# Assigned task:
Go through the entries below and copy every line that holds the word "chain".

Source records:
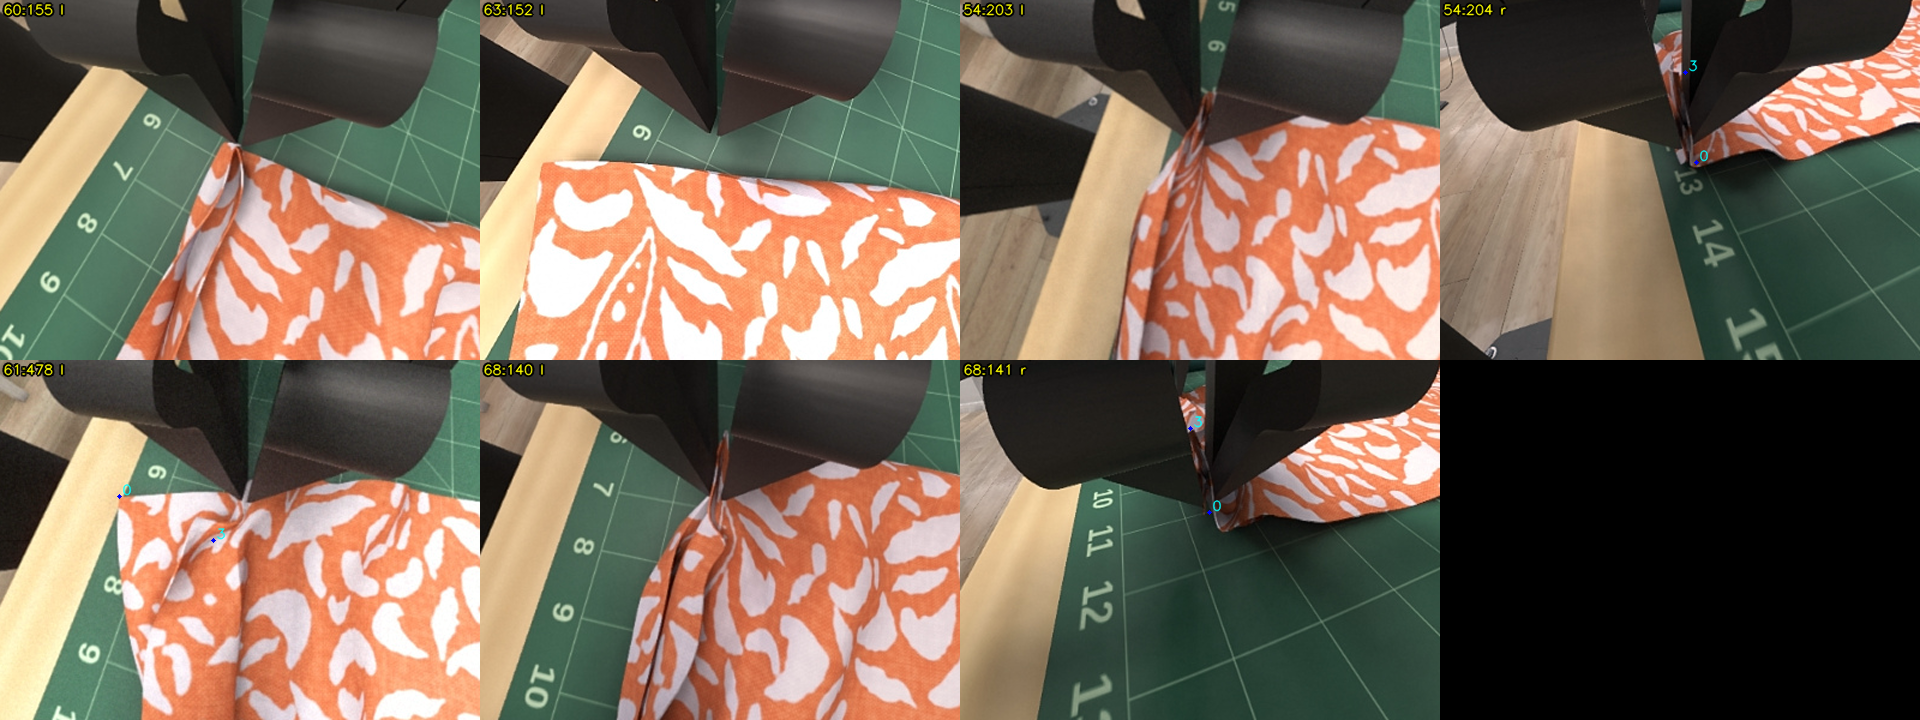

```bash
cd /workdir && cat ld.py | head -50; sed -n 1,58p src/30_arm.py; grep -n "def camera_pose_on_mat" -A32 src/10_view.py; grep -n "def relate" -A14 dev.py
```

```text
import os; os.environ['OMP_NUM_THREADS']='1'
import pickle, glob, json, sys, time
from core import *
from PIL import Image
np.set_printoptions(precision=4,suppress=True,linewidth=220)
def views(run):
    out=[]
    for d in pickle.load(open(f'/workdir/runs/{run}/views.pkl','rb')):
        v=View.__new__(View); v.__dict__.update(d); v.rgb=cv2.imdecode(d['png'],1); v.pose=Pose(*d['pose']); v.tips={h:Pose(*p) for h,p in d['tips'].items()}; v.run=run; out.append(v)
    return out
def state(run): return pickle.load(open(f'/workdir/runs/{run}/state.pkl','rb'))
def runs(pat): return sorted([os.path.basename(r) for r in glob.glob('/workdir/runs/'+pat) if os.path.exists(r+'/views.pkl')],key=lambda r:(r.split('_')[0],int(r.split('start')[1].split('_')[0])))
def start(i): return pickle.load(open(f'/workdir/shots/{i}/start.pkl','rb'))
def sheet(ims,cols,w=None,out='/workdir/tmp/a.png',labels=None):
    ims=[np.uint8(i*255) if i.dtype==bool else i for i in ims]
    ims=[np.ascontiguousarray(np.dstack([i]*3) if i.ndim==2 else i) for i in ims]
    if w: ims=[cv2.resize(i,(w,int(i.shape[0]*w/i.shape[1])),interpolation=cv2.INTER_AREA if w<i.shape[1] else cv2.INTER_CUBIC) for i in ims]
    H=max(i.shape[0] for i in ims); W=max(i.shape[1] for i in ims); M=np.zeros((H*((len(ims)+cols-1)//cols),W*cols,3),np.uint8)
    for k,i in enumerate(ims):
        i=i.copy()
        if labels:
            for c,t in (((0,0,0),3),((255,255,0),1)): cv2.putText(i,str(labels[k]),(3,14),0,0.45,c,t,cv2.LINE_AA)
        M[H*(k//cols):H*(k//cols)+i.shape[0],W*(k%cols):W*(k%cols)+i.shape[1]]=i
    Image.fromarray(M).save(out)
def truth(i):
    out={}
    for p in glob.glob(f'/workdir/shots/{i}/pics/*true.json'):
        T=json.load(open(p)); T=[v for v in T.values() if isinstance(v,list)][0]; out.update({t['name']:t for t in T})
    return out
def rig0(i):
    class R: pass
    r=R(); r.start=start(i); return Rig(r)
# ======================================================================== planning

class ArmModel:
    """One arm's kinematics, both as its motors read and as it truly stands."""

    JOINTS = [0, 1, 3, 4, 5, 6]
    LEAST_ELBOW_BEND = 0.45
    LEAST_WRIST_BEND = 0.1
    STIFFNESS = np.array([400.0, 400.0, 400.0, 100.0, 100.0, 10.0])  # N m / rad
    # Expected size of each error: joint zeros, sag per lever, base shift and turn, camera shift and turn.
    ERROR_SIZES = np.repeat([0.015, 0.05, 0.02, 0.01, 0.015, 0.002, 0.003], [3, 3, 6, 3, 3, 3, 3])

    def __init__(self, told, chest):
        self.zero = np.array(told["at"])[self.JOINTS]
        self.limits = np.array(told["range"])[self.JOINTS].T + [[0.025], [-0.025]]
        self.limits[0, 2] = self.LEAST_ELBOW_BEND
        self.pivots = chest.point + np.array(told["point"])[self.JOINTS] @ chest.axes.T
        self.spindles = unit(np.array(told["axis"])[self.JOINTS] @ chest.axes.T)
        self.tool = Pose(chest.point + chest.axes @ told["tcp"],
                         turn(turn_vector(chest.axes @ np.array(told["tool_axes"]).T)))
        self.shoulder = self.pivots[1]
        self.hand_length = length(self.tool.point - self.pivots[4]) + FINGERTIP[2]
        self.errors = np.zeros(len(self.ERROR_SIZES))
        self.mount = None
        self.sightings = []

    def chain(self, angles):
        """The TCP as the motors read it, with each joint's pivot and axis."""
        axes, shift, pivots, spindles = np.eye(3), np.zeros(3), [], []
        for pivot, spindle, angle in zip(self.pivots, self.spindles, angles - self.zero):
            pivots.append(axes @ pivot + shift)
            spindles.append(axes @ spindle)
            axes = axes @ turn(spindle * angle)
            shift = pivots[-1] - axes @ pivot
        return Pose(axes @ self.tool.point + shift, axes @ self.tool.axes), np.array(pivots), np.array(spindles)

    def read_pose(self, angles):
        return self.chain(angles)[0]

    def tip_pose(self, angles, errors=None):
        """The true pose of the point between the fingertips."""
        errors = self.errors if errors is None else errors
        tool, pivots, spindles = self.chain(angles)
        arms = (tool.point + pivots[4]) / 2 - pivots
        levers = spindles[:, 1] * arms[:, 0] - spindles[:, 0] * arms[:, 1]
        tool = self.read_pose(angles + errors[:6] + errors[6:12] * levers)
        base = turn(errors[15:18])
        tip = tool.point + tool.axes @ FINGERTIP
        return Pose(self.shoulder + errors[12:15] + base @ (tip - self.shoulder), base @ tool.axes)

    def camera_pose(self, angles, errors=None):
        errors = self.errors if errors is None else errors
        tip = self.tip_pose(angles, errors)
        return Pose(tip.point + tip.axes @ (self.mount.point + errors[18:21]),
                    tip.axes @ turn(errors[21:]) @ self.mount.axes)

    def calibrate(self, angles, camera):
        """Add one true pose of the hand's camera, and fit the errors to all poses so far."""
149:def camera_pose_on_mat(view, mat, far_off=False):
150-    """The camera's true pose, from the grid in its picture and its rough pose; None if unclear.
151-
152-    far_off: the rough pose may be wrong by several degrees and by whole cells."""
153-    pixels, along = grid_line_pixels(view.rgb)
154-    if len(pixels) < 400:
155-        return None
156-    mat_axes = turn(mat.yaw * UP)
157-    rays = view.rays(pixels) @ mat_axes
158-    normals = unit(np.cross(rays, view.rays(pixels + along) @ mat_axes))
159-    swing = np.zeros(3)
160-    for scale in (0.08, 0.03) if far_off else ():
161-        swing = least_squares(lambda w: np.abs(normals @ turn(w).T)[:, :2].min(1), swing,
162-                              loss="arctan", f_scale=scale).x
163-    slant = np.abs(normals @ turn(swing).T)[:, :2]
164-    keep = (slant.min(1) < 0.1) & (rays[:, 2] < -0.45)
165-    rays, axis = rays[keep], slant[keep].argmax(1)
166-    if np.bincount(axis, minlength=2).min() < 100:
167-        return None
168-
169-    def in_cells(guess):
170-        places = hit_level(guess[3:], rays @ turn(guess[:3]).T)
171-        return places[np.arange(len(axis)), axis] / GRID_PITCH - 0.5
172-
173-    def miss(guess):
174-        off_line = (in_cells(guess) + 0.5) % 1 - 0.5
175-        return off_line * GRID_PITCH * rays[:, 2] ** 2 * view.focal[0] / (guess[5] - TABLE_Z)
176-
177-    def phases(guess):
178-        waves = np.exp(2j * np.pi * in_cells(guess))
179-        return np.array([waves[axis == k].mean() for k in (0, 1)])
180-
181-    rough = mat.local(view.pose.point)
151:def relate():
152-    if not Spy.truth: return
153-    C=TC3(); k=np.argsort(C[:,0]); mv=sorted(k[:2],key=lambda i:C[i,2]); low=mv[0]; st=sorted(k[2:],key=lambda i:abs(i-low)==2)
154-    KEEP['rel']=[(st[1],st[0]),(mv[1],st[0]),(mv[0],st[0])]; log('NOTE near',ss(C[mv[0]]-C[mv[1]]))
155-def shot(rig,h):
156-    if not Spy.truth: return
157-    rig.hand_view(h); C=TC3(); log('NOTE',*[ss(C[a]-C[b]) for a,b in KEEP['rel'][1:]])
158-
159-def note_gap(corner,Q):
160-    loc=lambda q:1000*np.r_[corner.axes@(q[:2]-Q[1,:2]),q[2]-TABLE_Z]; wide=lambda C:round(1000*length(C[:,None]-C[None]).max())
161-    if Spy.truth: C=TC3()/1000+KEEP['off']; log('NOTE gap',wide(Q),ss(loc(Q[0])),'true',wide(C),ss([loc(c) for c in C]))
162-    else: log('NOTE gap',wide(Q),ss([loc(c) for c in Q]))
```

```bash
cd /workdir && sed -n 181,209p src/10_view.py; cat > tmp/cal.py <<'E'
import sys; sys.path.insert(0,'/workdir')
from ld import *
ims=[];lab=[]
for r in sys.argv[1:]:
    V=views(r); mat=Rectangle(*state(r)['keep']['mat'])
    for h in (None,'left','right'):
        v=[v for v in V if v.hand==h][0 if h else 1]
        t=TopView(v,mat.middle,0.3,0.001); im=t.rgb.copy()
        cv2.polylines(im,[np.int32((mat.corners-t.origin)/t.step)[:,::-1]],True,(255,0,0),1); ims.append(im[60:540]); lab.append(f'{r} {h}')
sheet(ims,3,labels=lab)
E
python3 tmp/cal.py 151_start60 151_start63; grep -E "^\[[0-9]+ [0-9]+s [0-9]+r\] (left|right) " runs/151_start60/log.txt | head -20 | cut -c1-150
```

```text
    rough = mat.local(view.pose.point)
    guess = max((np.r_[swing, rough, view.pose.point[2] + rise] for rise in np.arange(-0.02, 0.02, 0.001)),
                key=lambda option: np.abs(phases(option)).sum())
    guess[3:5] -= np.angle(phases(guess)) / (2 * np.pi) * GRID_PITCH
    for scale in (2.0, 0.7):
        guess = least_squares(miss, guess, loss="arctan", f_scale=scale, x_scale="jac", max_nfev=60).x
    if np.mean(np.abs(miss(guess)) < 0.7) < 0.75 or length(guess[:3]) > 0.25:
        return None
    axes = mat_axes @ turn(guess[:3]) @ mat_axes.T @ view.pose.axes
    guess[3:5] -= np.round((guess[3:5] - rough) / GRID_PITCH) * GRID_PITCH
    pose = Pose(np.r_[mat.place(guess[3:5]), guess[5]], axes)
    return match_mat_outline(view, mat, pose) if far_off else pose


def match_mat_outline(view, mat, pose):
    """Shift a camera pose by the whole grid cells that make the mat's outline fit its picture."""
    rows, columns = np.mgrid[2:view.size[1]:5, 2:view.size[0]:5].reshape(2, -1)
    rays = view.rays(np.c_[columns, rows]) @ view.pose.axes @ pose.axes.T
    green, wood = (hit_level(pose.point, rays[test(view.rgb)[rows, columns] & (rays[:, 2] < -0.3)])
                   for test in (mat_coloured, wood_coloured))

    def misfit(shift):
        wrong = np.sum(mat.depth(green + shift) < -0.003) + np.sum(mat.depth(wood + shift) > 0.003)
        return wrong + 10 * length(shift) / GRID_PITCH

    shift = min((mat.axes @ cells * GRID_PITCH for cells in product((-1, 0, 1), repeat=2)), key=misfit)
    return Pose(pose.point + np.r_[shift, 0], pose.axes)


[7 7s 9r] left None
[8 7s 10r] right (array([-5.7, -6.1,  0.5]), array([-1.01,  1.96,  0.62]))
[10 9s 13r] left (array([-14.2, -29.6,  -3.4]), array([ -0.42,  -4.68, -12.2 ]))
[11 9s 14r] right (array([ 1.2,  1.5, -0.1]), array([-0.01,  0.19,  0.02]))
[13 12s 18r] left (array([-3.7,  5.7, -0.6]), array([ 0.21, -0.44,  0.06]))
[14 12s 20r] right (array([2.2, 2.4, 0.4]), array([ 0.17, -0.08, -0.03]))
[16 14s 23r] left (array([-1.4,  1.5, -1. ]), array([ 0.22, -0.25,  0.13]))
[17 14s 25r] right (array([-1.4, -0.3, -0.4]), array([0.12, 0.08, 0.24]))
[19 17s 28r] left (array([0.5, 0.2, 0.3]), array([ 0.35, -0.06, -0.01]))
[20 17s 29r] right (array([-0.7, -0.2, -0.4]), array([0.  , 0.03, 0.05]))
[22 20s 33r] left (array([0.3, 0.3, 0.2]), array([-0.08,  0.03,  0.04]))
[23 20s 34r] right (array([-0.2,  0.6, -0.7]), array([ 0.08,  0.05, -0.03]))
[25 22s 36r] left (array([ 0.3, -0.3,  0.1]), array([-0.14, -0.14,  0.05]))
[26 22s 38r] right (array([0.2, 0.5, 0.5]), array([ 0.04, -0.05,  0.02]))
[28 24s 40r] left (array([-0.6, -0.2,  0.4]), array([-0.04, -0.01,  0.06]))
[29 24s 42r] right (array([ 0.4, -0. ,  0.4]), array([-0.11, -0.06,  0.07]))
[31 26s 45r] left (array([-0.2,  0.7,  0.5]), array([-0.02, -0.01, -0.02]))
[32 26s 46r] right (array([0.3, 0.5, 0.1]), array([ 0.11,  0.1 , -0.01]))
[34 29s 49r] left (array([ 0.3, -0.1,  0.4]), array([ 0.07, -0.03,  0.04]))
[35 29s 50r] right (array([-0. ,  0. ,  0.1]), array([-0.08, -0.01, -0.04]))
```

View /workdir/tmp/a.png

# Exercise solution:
    def chain(self, angles):
        return self.chain(angles)[0]
        tool, pivots, spindles = self.chain(angles)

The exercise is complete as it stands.